JAKARTA, KOMPAS --Komisi Pemilihan Umum akan merevisi Peraturan Komisi Pemilihan Umum (PKPU) Nomor 14 Tahun 2018 tentang Pencalonan Anggota Dewan Perwakilan Daerah (DPD). Langkah ini dilakukan terkait adanya putusan Mahkamah Konstitusi (MK) pekan lalu, yang menyatakan, calon anggota DPD bukan merupakan pengurus partai politik.
”Kami putuskan untuk merevisi PKPU. Paling lambat Senin (30/7/2018), kami ajukan ke Kementerian Hukum dan HAM,” kata Ketua KPU Arief Budiman, di Jakarta, Jumat (27/7/2018).
Rancangan isi PKPU yang direvisi, juga akan dibawa ke pemerintah dan DPR untuk dikonsultasikan. Melalui revisi PKPU itu, calon anggota DPD yang merupakan pengurus partai diwajibkan mengundurkan diri dari kepengurusan partai politik paling lambat sehari sebelum penetapan daftar calon sementara.
Peraturan Komisi Pemilihan Umum (PKPU) Nomor 14 tahun 2018 tentang pencalonan perseorangan peserta pemilihan umum anggota Dewan Perwakilan Daerah (DPP) akan direvisi terkait adanya putusan Mahkamah Konstitusi (MK). Dalam putusan bernomor 30/PUU-XVI/2018 tanggal 23 Juli 2018 ini MK menegaskan bahwa calon anggota DPD bukan merupakan pengurus partai politik.
Setelah rancangan revisi diserahkan kepada Kementerian Hukum dan HAM, KPU akan mengajukan perubahan ini untuk dikonsultasiskan dengan pemerintah dan Dewan Perwakilan Rakyat.
Pada hari yang sama KPU menggelar diskusi kelompok terfokus bersama dengan pakar, ahli hukum, perwakilan lembaga swadaya masyarakat dan matan komisoner KPU. Melalui diskusi KPU dan pihak-pihak tersebut semakin mantap untuk mengajukan usulan revisi PKPU.

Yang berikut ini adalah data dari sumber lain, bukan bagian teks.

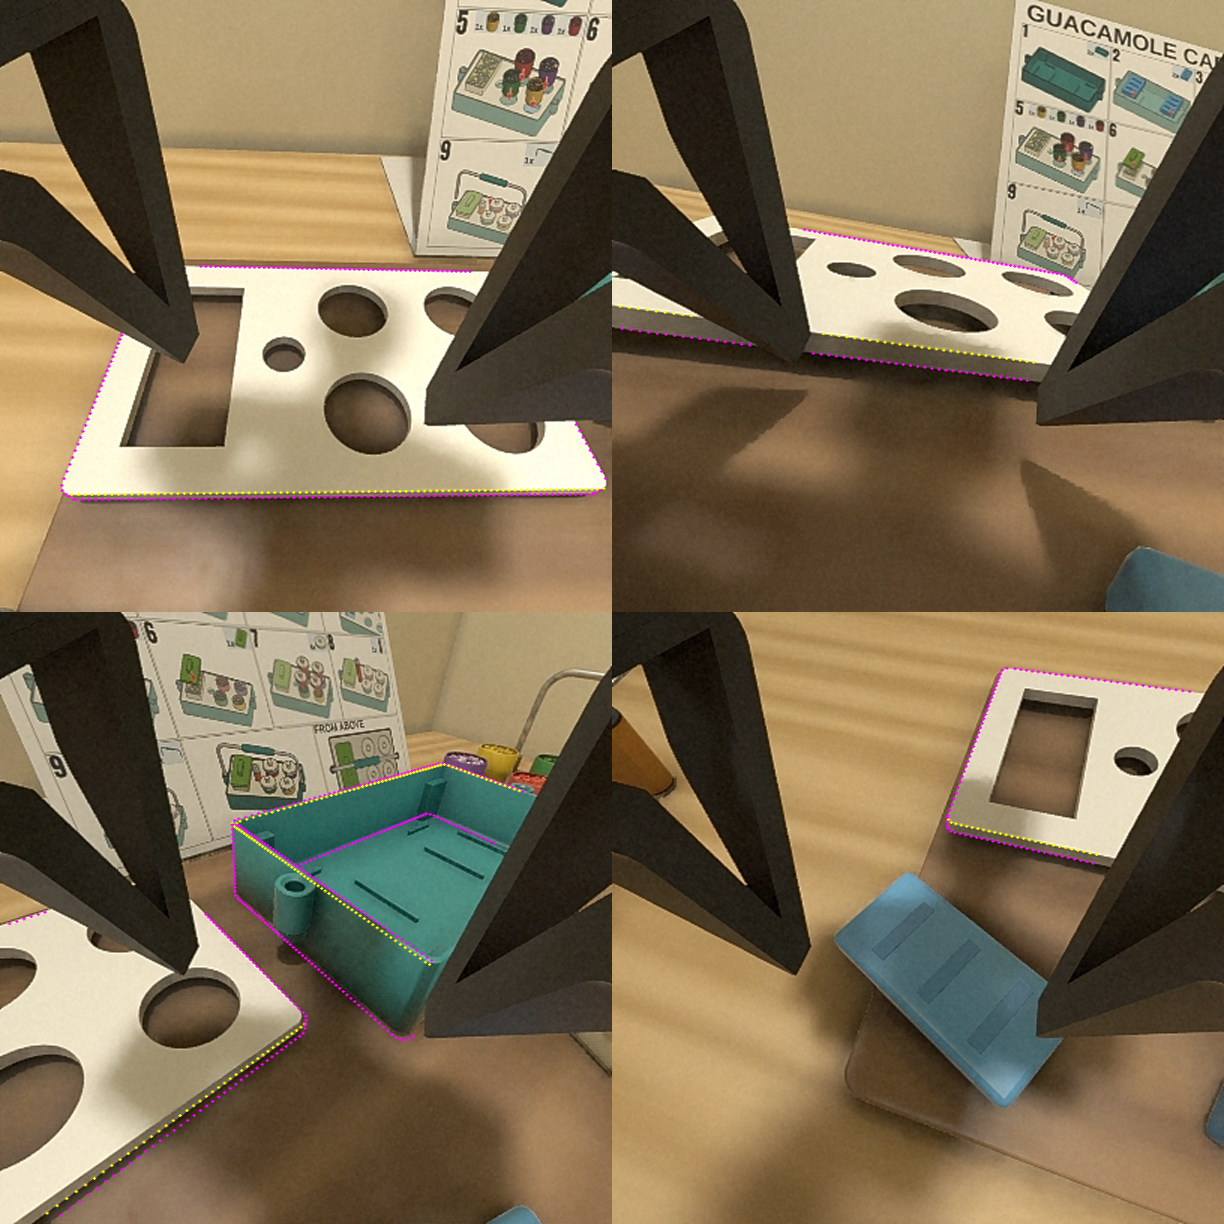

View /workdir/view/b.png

Menurut Arief, dalam undang-undang yang baru nanti, salah satunya akan dijelaskan bagaimana mekanisme pengunduran diri calon anggota DPD yang merupakan pengurus partai.
Anggota DPD yang merupakan pengurus partai diwajibkan untuk mengundurkan diri dari kepengurusan partai politik paling lambat sehari sebelum penetapan Daftar Calon Sementara. Sedangkan, untuk Surat Keterangan Pemberhentiannya paling lambat diserahkan pada sehari sebelum penentuan Daftar Calon Tetap.
Direktur Eksekutif Perkumpulan untuk Pemilu dan Demokrasi (Perludem) Titi Anggraini mengapresiasi langkah KPU untuk menindaklanjuti keputusan MK.
Menurut Titi hal ini merupakan salah satu upaya untuk menjaga konsistensi KPU sebagai pelaksana Undang-Undang. Ia juga mengingatkan bahwa keputusan KPU ini untuk tidak dipandang memiliki tujuan politis lain.
"Jangan ditafsirkan dan dimaknai macam-macam. Langkah KPU ini harus dimaknai secara murni bukti ketaatan KPU dengan hukum," ujar Titi.
Mantan Napi Korupsi
Hingga saat ini menurut Arief, KPU belum menerima bantuan daftar koruptor dari Komisi Pemberantasan Korupsi maupun Mahkamah Agung. Akan tetapi pihaknya tetap berusaha menghimpun data dari KPU daerah.
Terkait jumlah mantan napi korupsi Arief mengatakan pihaknya belum tahu jumlah pastinya.
"Masih terus diperiksa, nanti akan kita umumkan," jelas Arief.
Masih adanya bakal calon anggota DPD mantan napi korupsi yang mencalonkan diri sangat disayangkan oleh Titi.
Menurut Titi mereka seharusnya taat pada peraturan yang ada. Ketidakbisaan mereka maju lagi adalah akibat kegagalan yang pernah mereka lakukan di masa sebelumnya. Selain menimbulkan penilaian bahwa dirinya gagal menghindari tindakan koruptif, hal tersebut juga berpotensi akan terjadi lagi di masa yang akan datang.
Maju menjadi calon wakil rakyat bukanlah cara satu-satunya untuk mengabdi kepada masyarakat melalui jalur politik. Bagi mantan napi korupsi Titi menyarankan mereka untuk fokus menjadi pengurus atau anggota partai jika memang para calon anggota DPD ini tulus mengabdi.
Mengabdi di jalur politik menurut Titi bisa dimulai dengan memperbaiki internal partai dan mencetak kader-kader partai.
"Tidak usah memaksakan diri dengan menabrak aturan yang ada. Masih banyak jalan lain untuk berkontribusi terhadap dunia politik," kata dia.